HELL WEEK TURNS TURNS INTO A HELLISH VIEWING EXPERIENCE
★☆☆☆☆ (Kill It with Fire)
Director: Paul Ziller
1990
Those who directed and wrote Pledge Night want you to know that fraternities are torture chambers where young pledges could be forced to eat excrement by their future “brothers” at any given moment. The first, kill-free forty minutes are scene after scene of a hazing ritual the writer heard about somewhere and wants to show you in meticulous detail—it’s the movie version of mansplaining. Most of Pledge Night is nothing but information for people who wonder what happens beyond frat house doors, and none of it is interesting or funny. It’s Revenge of the Nerds meets Hostel, and believe me, it’s not as good as that sounds. This film full of errors and plot holes isn’t scary, but the idea that your teenage son would let a supposed friend force worms down his throat so he can join a fraternity is downright terrifying.
The movie opens with a young man getting tied to a tree and having eggs thrown on him by college students, and I could not tell you who this person was. Most of the male characters in this movie look alike, with one exception; as one potential frat brother is happy to point out to his disapproving mother, “We have a Black guy and a Jew!” Pledge Night keeps raising the bar of tastelessness without any of the humor that is required to dilute it. Something gross happens, next scene. Something gross happens, next scene. The older members throw a “Pig Party”, a contest where the brother who bangs the ugliest broad wins. Then morning arrives, as does another hazing ritual. Nothing is learned, nothing moves the story forward. The cast is a bevy of bad actors who probably worked for beer and pizza.

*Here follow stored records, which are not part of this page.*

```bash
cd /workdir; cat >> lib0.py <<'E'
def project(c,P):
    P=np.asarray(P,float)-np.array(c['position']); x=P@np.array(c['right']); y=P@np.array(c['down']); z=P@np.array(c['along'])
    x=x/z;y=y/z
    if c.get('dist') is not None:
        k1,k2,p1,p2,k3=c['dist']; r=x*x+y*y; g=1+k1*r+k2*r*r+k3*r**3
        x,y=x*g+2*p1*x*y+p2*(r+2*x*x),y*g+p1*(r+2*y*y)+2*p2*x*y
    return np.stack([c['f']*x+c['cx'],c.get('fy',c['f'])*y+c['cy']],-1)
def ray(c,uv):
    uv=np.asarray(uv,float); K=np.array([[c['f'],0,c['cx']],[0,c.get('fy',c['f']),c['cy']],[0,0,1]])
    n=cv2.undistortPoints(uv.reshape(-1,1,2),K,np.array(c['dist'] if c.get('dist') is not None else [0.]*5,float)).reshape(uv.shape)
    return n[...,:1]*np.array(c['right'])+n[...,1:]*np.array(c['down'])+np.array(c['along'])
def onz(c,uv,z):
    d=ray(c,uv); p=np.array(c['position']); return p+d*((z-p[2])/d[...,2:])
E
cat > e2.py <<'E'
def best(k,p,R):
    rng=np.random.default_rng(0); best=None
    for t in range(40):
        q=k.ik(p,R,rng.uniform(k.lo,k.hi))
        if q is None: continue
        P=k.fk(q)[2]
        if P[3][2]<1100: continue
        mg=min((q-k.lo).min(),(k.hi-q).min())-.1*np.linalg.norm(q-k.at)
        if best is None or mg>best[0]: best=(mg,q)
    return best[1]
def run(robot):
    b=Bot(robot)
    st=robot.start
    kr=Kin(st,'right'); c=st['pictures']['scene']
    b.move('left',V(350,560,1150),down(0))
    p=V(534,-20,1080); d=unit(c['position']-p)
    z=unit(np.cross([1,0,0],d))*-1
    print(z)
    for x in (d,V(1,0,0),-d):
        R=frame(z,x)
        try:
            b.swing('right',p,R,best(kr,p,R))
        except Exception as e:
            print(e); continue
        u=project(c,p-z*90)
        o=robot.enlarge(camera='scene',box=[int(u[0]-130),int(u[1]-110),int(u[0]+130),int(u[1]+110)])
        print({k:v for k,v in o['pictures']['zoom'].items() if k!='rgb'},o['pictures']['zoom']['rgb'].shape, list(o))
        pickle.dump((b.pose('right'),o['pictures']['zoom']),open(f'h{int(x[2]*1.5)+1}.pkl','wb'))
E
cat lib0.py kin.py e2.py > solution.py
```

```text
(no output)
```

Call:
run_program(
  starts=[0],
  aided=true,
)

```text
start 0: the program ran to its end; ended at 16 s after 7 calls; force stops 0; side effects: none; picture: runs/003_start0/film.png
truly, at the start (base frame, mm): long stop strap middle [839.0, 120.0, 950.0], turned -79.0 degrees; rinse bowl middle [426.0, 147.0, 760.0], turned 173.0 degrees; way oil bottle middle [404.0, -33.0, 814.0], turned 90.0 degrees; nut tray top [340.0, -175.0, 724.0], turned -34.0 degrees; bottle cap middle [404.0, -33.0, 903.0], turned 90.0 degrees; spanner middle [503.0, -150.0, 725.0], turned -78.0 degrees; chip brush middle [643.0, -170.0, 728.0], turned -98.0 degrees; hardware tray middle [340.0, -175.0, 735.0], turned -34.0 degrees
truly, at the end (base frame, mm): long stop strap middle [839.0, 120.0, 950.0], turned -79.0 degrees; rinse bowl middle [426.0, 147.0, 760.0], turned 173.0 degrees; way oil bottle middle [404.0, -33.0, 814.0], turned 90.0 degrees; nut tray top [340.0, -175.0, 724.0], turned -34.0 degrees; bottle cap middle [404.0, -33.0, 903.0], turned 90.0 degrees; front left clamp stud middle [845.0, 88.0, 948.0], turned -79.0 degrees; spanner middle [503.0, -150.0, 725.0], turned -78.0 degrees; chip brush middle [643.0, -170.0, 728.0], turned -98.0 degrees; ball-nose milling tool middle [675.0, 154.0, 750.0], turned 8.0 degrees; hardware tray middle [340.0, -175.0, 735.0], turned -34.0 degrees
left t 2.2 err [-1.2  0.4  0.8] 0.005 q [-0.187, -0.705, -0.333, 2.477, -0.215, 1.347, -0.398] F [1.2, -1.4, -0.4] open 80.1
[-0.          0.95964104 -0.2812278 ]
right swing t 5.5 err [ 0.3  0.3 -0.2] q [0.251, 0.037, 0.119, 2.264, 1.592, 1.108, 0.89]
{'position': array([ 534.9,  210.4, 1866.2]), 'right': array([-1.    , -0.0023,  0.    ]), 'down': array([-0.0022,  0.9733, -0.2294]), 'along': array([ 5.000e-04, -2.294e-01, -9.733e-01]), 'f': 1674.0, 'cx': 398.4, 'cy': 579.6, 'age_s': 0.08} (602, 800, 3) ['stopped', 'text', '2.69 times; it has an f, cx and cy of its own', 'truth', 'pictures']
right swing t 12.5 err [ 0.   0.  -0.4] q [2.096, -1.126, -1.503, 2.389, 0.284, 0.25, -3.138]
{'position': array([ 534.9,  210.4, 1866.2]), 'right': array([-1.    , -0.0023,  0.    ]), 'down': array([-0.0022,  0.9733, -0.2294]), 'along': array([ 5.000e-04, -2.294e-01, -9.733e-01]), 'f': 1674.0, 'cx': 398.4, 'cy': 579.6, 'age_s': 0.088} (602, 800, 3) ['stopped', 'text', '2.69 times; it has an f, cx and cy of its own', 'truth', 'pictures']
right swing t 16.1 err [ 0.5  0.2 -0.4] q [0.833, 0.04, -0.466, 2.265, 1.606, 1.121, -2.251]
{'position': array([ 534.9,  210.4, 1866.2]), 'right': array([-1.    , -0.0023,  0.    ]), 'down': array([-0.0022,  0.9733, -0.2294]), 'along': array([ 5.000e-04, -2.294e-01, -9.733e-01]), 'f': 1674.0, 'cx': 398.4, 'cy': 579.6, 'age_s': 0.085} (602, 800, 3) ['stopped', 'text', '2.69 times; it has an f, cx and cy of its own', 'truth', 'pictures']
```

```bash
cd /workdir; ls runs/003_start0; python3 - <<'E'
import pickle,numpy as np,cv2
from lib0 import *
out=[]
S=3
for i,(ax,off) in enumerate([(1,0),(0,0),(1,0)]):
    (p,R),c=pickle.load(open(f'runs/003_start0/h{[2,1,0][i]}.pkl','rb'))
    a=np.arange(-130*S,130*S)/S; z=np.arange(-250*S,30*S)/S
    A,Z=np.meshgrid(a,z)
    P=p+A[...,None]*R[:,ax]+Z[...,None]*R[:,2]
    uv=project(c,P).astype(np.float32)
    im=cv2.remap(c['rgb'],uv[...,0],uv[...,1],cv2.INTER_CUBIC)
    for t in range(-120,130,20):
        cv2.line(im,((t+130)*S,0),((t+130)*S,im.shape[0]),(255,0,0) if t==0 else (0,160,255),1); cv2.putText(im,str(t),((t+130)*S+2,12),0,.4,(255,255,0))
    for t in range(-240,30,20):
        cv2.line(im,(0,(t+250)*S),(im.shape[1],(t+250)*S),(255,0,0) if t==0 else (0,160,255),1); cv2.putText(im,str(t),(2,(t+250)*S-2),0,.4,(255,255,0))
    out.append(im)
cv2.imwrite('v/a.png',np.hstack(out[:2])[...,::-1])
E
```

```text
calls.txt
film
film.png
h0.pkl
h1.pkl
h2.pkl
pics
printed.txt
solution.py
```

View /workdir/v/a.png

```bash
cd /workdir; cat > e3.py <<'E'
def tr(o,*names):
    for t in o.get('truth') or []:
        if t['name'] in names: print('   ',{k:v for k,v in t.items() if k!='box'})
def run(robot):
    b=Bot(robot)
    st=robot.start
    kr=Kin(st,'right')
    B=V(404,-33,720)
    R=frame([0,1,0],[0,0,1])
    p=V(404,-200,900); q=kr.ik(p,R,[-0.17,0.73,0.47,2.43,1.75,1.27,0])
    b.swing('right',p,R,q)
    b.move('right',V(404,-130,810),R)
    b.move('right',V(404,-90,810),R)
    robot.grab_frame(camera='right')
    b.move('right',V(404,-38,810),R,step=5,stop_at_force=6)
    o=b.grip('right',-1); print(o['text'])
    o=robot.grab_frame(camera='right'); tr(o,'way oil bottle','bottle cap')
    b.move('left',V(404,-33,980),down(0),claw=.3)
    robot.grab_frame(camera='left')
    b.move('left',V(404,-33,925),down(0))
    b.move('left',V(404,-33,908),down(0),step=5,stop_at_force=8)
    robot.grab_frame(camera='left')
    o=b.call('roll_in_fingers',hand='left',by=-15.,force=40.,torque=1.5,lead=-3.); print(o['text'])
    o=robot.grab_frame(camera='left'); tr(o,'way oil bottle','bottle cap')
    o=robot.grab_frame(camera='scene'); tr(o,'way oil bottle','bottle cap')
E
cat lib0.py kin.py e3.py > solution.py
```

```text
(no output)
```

Our protagonist is Larry Bonner, a college student who is the nice guy of the class pledging Phi-Epsilon (what a coincidence, the assholes at my old university were Sigma Phi Epsilon). Of course, the group consists of stock vintage characters: the hot head, the coward, and the Black man; and they, along with a few others, put up with a demeaning experience that makes you question their sanity. During hell week, when they sleep on cots in the frat house basement before becoming full members, they are treated like servants, drowned in toilets, paddled, branded with a hot iron, and forced to eat raw eggs, bugs, and cherries that were in each other’s buttholes. If Pledge Night makes you feel anything, it might be nausea. The filmmakers began to realize the audience might not buy anyone putting up with this brutality, so they throw this tidbit of information out there, twice: “65% of Congressmen are fraternity brothers.” They use the Keeping Up with the Joneses Virus from the 80s and 90s to explain why these young men are so power hungry, so desperate to be successful. Our plot revolves around these little social climbers and their impending membership, and then-
When Pledge Night has about ten minutes left, it goes from 0 to 80 thanks to the appearance of Sid, a zombie or ghost who has returned to maim and kill. Early on, we’re given hints to his existence thanks to Larry’s mother’s warnings. The unhappy woman tried to convince her son not to join the frat by telling him the story of Sid, a student who was killed in the fraternity’s house in the late 60s. I’m not sure what Sid is because he can hide in toilets and vanish, but he does seem to be back for some kind of revenge, giving us plenty of goofy laughs. The last few minutes of the film has our Greek geeks not knowing how to run for help as Sid finds creative ways to dispatch them one at a time. Half of the kills are disappointingly off screen (a guy had a cherry bomb stuck you-know-where) while others show off the budget through fabulous body horror.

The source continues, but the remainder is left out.